А палец – элементарен. Небесный компостер. Удар молнии в песчаную почву мгновенно производит из песка этакое веретенце. На дедовом станке не выточишь.
Я в одиночестве, чтобы ни с кем не делиться, вышагал не один километр. К Дубровке. К Баку! К роднику Винный! Все никак не получалось. На тринадцатом году жизни я нашел этот палец в безжизненном известняке у Ложечки. И видно с тех пор стал пользоваться волшебным свойством кинутого с неба дара. Тогда, кажется, меня и страх-то отпустил. На время. Пока, глупец, я с пальцем не расстался напрочь.
Он отвалился от моей души, как хвост ящерицы. Остался в валенке, под ненужными кознами. Рядом с козном-битой, извлеченной из свирепого быка Сынка.

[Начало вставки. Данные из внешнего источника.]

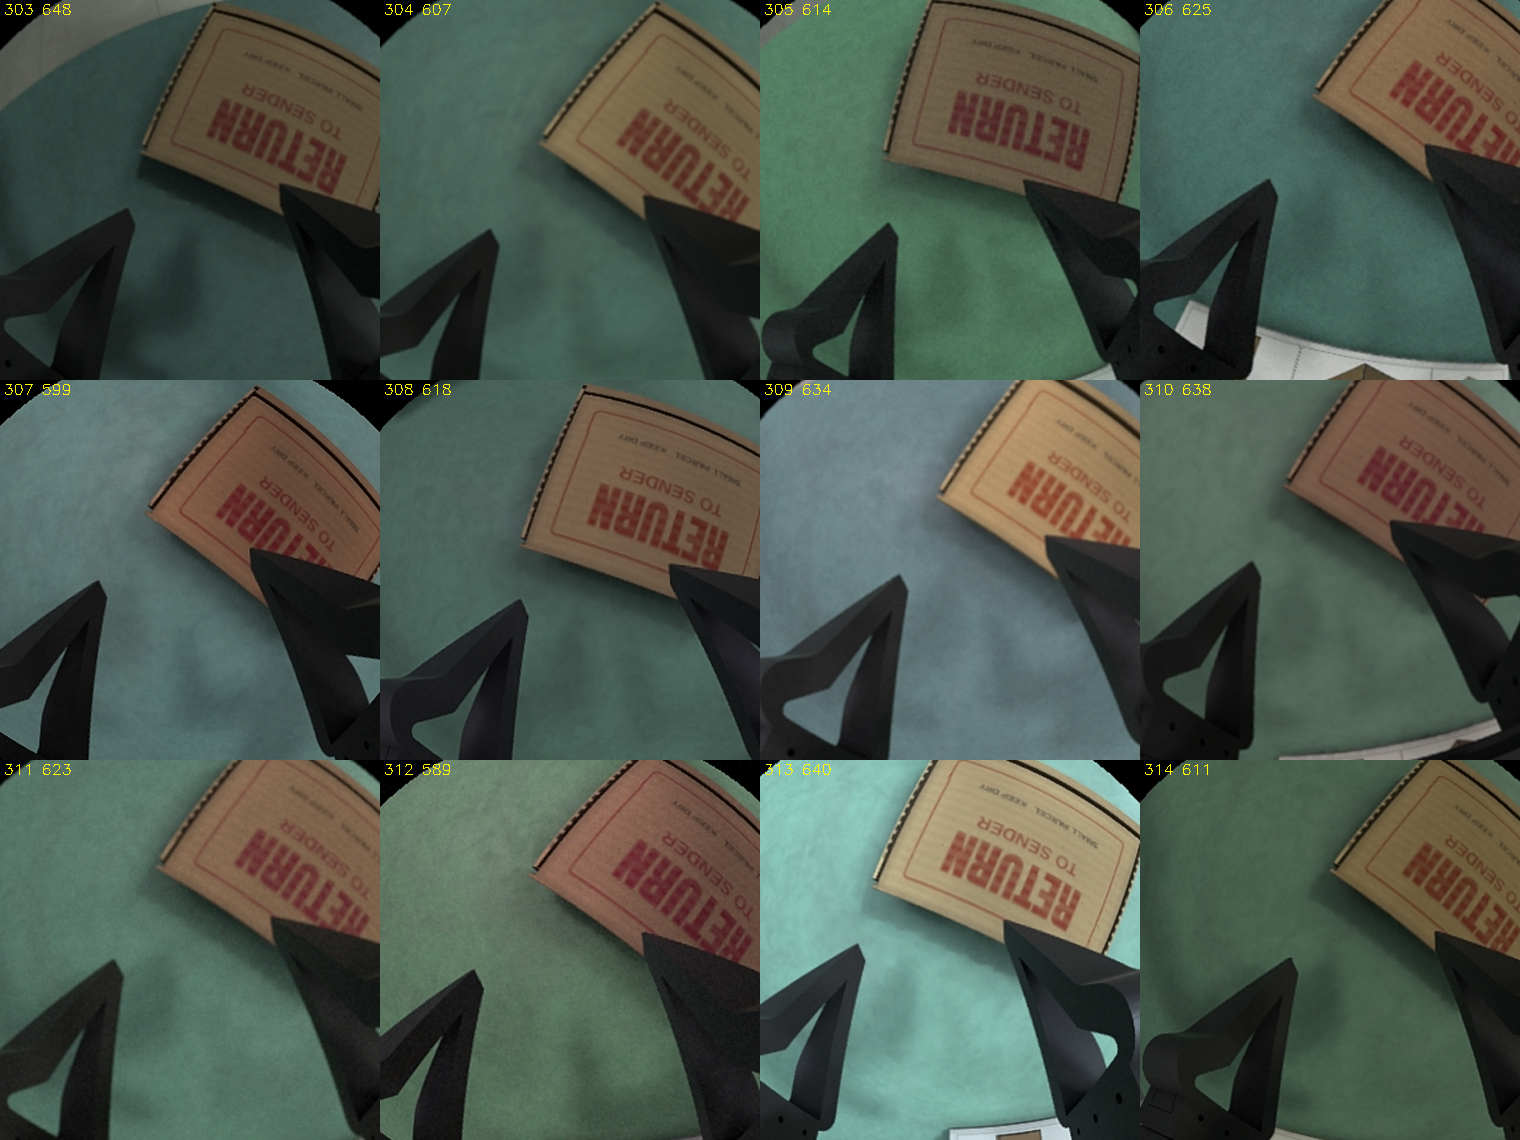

Сынка свалила загадочная болезнь, называемая в народе «диким мясом». Плоть колхозного Сынка роздали по домам. Хотите – ешьте. Кто-то варил…
А потом – другие интересы, иные страсти. Любовь, «жисть». Но все мои страсти кто-то невидимый стал гасить. Я увлекался, потом опять гас. И смирялся. И стал бояться всего, даже своих соплей. Однако вру. Сам себе вру. Бывал и счастлив. В последней раз – порывистой любовью. Без оглядки, без боязни.
Мы со своей чудесной женушкой спали на овчинном тулупе, чем-то напоминавшем те «две овчины», сданные в детстве дяде Скряге.
Мы обнимались так, как будто нас кто-то хотел растащить. И нас точно пытались разодрать. Дудки! Чем больше растаскивали, тем яростнее мы прижимались друг к другу.
Прошло всего ничего, два раза глазами хлопнули. И оба оступились. Приняли скользкую, бархатисто бурую моль за бабочку. И она нагло начала жрать тулуп, на котором мы вольготно спали после крепких объятий. Пришлось выкинуть овчину на помойку.
Женушка обладала отличным от всех женщин свойством. На разделочной доске она мелко крошила лук и морковку. Слева – горький лук, справа – сладкую морковку.
После того как мы брезгливо, взяв за рукава, отнесли изрешеченный молью тулуп, жена стала крошить лук и морковку крупно. И от этого я часто принимал морковь за лук, а лук – за морковь.